This is the last one I’ll write on fertility for awhile.
First, thank you to everyone who contacted me. Most of us are endurance athletes and on a daily basis put ourselves through “endurance” activities that leave most people thinking wow, you ran how far today? Yet I’ve realized through this experience that endurance goes much further than that. As athletes we work and we (generally) get a reward. In pursuit of fertility, you also work, you sacrifice and sometimes you get no reward. That said, I am utterly impressed by the emotional and physical endurance some women have with all things fertility. Stories of women going through cycle upon cycle of IUI, IVF, flying to doctors all around the country, trying anything – diet, vitamins, acupuncture – to reach their goal. Some were successful. Many were not. Some give up. Fewer press forward. In either case, I respect everything they’ve gone through to reach their decision. And I’ve benefitted from hearing about it.
The other day, the nurse called.
Elizabeth, it’s _____, do you have time?
Is it just me or do the most important phone calls always come at the most inopportune times? Like when you are blow drying your hair after masters with your phone on the counter, waiting for the call, in violation of the sign posted on every wall and mirror that says: USE OF CELL PHONES PROHBITED IN THIS AREA.
Yeah, I’ve got time.
I put myself into the most private place I could find – a bathroom stall. And quickly realized that when your voice echoes through every other stall, it’s anything but private.

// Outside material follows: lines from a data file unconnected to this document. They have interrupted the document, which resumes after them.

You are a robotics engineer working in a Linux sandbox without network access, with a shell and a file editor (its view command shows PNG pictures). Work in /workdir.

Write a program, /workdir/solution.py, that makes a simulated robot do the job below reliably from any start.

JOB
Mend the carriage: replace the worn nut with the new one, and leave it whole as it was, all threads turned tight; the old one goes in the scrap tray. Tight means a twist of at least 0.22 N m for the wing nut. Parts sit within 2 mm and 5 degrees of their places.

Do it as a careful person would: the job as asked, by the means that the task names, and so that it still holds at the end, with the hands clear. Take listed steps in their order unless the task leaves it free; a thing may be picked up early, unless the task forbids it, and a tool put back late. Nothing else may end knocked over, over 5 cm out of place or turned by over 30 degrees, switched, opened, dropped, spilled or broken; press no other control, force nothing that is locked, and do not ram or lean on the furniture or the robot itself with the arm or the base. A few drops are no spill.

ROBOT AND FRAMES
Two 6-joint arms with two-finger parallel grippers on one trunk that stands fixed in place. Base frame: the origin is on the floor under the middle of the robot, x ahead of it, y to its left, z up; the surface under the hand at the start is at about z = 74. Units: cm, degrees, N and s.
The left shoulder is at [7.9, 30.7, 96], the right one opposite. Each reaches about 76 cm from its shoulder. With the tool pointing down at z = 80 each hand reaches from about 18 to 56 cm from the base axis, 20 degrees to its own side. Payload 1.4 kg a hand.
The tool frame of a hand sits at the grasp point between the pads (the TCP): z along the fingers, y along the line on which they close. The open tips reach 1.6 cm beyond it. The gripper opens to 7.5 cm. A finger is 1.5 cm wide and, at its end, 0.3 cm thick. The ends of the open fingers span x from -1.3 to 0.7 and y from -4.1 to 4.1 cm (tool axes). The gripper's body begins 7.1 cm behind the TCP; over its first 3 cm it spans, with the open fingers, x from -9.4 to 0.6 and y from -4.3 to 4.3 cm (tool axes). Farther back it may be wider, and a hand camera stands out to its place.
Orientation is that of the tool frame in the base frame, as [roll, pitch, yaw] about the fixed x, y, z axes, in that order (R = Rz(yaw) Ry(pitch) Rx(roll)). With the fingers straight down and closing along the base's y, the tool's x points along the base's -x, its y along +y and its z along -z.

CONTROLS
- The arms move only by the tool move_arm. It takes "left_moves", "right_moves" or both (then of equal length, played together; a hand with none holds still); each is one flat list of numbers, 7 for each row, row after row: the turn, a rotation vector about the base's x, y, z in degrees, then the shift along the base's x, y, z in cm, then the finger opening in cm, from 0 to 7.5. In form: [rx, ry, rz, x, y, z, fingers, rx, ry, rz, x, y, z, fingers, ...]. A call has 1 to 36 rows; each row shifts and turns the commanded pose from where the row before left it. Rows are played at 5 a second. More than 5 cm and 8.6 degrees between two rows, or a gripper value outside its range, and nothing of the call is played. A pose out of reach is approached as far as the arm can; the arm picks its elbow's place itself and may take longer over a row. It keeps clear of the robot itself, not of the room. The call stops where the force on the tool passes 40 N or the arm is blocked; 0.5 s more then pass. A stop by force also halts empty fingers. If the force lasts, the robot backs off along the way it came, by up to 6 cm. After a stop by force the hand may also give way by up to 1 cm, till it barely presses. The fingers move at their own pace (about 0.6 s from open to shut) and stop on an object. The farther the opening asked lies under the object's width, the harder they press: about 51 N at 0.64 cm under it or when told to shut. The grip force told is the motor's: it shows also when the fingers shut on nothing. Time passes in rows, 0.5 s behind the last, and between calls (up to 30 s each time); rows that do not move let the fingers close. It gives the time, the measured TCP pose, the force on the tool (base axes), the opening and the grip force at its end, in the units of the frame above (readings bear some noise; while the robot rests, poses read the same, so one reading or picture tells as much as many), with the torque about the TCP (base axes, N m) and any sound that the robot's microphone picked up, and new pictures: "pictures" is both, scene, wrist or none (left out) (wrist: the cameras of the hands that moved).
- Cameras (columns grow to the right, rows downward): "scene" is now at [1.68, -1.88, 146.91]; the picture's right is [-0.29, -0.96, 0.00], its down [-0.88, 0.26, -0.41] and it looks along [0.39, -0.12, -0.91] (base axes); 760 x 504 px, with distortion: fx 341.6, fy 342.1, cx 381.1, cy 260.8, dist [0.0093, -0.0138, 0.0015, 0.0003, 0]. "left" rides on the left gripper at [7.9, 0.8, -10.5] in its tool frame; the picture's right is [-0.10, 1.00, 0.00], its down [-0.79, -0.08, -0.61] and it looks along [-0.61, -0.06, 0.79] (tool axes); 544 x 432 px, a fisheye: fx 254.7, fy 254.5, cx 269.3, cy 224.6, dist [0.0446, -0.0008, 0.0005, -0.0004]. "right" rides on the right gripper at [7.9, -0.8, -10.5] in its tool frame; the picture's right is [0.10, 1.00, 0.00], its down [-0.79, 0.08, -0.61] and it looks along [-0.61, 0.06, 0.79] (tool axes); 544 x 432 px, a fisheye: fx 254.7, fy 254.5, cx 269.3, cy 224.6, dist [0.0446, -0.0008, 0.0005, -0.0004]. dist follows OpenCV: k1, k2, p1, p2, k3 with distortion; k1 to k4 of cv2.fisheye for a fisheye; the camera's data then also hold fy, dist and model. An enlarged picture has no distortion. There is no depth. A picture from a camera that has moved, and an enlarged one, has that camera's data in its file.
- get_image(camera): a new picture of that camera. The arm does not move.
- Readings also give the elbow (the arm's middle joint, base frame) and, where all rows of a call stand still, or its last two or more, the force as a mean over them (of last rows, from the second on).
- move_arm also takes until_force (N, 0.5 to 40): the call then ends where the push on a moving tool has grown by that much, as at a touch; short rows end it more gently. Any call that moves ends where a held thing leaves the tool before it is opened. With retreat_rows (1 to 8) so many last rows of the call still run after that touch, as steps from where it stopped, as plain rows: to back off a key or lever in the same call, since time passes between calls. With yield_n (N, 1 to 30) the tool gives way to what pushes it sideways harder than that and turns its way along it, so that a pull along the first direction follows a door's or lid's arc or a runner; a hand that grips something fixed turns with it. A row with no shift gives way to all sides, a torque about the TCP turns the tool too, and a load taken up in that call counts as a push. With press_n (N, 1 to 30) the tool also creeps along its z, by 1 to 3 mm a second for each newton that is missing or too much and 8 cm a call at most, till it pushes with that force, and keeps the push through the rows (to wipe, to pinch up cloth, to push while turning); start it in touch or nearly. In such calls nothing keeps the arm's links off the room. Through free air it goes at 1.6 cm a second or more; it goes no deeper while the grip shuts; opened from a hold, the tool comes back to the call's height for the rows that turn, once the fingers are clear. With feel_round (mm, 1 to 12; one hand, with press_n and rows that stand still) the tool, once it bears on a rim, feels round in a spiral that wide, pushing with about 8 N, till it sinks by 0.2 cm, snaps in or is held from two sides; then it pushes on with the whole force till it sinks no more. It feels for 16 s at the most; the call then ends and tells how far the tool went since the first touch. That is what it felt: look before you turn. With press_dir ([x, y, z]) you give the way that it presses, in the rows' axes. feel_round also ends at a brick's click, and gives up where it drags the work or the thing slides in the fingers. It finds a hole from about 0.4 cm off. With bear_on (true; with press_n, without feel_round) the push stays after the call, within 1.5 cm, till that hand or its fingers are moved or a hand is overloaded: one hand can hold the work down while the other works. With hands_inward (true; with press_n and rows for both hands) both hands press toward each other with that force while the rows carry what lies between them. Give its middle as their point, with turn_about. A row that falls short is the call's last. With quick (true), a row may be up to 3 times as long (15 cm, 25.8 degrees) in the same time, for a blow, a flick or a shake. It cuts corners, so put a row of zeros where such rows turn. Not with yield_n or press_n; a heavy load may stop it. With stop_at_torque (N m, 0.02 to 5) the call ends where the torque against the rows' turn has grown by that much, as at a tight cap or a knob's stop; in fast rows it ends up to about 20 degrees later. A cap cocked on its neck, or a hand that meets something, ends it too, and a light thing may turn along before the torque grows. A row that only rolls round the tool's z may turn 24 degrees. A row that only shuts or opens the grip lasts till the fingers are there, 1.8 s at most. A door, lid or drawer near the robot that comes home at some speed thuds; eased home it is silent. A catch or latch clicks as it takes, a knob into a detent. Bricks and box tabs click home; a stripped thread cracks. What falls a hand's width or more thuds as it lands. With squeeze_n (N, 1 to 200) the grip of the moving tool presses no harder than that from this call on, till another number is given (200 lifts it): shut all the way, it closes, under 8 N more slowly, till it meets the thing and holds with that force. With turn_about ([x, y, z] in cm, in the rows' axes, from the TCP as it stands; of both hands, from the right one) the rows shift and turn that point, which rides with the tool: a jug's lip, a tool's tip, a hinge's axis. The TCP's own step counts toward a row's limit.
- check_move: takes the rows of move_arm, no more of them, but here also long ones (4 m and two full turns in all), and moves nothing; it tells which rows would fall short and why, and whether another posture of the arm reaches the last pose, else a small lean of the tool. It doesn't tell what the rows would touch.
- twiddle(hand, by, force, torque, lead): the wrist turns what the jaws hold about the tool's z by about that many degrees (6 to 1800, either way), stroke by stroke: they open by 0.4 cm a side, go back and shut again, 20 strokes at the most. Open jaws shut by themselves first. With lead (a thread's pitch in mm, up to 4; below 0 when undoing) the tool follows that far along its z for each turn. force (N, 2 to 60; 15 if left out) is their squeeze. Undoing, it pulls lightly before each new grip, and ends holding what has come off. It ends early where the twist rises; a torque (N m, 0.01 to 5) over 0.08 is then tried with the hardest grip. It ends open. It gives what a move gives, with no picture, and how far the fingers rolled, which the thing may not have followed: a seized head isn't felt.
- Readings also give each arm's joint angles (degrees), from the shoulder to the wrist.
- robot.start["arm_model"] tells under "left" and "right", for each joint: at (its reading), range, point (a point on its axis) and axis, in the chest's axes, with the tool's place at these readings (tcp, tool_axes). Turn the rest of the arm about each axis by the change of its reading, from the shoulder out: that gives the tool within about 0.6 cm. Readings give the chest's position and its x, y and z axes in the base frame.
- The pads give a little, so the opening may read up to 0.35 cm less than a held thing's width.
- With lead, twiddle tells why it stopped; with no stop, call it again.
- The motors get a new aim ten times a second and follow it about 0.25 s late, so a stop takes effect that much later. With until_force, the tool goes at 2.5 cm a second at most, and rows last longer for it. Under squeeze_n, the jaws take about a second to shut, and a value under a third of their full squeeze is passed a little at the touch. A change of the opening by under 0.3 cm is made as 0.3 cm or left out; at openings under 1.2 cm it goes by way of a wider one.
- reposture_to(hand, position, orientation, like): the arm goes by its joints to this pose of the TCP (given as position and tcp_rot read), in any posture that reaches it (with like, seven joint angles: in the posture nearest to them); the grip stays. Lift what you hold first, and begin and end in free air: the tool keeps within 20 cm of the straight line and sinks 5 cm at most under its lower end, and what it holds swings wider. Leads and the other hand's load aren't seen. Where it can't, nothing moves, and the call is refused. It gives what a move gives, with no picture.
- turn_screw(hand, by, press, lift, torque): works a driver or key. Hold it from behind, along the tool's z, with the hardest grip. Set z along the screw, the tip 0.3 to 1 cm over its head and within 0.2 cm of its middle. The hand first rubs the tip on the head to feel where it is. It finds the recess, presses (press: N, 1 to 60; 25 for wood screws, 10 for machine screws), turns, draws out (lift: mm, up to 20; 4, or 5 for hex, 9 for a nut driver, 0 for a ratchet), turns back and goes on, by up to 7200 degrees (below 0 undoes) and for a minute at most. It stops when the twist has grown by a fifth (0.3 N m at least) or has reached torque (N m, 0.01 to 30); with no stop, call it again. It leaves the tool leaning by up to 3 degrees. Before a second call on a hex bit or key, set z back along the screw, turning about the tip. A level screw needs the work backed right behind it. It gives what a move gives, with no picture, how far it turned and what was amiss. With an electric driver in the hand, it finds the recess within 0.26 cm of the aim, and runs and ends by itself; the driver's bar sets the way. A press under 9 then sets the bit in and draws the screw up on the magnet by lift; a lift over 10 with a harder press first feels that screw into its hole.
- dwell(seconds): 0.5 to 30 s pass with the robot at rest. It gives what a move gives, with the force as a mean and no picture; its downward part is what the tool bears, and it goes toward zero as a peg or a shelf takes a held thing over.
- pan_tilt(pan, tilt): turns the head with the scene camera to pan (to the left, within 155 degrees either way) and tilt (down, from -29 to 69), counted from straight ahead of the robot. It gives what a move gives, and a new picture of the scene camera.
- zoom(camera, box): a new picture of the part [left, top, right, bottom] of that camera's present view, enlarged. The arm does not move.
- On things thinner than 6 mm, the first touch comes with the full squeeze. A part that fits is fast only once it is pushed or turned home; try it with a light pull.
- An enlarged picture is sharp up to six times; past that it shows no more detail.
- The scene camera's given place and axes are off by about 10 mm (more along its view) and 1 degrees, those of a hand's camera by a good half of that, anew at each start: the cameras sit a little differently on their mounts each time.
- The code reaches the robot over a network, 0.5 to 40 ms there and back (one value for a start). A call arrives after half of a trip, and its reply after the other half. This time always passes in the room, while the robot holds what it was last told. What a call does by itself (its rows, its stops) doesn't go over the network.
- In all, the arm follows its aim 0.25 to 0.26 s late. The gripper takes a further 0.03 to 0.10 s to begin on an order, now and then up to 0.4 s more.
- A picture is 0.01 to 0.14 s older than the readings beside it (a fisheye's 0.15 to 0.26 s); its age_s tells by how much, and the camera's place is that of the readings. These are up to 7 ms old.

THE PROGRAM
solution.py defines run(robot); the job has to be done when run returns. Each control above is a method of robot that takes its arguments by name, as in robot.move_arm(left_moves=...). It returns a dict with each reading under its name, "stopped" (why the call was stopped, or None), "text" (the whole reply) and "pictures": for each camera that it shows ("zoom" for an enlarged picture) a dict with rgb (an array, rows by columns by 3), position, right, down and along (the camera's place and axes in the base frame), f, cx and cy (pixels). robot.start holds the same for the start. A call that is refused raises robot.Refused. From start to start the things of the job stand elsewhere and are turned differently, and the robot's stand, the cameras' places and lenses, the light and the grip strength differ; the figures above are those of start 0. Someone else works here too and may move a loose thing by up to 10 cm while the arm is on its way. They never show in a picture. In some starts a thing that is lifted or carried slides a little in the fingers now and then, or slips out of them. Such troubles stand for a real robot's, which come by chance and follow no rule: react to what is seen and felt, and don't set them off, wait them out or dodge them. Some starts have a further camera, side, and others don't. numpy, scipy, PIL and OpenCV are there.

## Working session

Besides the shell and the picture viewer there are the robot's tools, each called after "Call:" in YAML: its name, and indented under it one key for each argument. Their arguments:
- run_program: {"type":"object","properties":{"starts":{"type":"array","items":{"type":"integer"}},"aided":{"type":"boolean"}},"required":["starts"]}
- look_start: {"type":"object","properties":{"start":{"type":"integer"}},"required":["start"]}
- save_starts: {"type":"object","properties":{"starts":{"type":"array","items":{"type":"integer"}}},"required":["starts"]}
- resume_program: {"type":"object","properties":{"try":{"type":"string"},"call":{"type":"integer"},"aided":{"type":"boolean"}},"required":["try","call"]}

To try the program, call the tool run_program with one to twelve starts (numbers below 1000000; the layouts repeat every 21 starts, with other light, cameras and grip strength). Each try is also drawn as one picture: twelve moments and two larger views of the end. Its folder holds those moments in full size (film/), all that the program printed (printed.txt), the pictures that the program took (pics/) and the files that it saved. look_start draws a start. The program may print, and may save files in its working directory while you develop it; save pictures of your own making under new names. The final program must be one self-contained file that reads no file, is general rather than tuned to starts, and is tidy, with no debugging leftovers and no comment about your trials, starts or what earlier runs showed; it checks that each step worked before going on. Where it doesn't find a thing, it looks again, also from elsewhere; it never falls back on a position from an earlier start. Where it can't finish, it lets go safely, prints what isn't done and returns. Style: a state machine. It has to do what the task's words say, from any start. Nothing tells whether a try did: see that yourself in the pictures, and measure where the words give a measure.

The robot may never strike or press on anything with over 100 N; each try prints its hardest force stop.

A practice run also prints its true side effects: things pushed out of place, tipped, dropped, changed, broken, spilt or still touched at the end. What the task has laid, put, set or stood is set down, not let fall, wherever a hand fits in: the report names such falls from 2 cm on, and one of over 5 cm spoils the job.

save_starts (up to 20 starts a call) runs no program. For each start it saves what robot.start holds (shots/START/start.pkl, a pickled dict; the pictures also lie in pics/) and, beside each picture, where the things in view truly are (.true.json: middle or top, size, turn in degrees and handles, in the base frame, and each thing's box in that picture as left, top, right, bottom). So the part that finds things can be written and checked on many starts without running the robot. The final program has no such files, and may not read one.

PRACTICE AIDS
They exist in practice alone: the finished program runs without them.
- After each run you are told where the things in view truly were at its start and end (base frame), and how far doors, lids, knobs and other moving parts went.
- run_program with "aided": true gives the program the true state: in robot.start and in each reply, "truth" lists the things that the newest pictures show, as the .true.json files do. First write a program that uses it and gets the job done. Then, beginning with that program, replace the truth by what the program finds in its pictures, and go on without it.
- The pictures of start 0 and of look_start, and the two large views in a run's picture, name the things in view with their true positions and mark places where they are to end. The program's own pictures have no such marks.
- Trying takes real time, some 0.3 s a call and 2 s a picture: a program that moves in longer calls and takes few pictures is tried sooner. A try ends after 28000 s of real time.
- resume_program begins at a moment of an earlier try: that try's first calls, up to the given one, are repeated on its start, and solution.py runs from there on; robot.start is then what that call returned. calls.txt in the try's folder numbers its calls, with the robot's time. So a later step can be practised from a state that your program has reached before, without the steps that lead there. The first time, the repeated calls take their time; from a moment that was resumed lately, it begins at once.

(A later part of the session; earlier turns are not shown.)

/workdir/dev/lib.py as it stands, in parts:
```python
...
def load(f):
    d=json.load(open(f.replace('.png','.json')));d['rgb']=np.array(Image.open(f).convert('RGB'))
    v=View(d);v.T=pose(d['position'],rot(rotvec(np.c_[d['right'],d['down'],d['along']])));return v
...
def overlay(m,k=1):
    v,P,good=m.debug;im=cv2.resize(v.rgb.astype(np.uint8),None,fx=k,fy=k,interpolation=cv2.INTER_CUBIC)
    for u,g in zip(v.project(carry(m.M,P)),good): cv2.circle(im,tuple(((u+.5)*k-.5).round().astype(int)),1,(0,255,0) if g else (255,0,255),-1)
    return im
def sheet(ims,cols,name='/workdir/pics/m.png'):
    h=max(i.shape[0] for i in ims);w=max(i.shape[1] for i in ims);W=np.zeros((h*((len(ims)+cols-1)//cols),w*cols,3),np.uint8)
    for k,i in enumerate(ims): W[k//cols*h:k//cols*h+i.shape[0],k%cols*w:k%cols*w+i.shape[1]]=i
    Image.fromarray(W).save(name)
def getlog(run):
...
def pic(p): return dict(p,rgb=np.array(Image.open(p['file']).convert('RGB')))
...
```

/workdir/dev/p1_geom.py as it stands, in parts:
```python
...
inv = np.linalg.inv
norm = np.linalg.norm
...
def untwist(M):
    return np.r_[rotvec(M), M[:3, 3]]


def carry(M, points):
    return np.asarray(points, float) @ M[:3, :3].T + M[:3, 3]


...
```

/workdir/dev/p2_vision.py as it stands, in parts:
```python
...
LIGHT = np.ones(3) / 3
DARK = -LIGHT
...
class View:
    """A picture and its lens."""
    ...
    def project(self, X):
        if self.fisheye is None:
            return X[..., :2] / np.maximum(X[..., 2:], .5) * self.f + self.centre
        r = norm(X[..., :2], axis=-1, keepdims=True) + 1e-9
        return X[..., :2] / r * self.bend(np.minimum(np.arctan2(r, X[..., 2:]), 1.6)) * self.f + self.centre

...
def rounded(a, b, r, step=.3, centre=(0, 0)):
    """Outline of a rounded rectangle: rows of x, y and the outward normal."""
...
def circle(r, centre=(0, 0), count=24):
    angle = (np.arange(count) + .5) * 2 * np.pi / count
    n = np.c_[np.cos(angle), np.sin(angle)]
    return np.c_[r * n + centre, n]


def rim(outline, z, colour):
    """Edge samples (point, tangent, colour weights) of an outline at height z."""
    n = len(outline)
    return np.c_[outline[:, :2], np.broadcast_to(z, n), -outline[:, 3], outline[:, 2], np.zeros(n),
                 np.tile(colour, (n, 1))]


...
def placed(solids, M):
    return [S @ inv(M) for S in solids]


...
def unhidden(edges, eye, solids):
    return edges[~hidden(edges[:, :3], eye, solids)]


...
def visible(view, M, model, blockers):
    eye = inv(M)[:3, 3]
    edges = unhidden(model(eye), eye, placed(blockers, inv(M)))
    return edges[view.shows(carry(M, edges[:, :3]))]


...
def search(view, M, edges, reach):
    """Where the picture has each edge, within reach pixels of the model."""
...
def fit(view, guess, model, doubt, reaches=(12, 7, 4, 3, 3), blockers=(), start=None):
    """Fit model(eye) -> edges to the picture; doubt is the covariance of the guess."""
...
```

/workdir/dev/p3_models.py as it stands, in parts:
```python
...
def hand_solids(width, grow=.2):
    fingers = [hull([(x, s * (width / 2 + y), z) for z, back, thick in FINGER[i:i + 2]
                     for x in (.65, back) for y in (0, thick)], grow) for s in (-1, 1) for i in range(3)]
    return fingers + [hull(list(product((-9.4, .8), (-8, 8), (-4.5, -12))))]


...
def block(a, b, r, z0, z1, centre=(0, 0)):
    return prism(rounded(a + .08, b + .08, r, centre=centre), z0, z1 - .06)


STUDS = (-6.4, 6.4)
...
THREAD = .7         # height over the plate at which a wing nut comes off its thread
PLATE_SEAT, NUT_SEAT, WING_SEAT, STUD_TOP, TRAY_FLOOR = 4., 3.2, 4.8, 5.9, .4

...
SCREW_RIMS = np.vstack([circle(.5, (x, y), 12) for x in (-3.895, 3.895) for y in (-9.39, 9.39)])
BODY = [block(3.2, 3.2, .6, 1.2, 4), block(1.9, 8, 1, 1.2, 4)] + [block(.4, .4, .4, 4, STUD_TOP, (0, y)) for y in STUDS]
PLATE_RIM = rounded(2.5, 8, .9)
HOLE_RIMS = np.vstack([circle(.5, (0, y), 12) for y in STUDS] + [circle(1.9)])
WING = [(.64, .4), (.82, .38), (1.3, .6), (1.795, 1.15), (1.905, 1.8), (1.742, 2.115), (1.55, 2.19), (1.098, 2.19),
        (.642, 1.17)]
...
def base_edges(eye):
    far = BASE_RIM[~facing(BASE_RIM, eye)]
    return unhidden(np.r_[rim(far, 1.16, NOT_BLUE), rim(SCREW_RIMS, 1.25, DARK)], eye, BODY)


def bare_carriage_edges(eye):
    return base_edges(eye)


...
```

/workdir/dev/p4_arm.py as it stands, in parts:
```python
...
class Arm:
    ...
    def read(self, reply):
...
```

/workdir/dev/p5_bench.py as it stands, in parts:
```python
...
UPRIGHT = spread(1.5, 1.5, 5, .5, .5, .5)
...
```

Your pathology report came back. It was normal.
That’s both good news and bad news. Normal is good because it means nothing was wrong with the embryos but that’s not good because it means something is probably wrong with me. But everything I’ve tested for says I’m normal.
I know, it makes absolutely no sense to me either.
I told the nurse I had my appointment with the doctor in a month. She insisted on sooner and fit me in on Saturday. So I went. Still with a post bike test hacking cough (more on that in another post), equipped with 2 magazines and a book. I’ve never waited less than an hour for this doctor and by the looks of the office when I walked in I was thinking I should have packed pajamas. It was jammed.
To my surprise, 30 minutes later, we were in his office, waiting.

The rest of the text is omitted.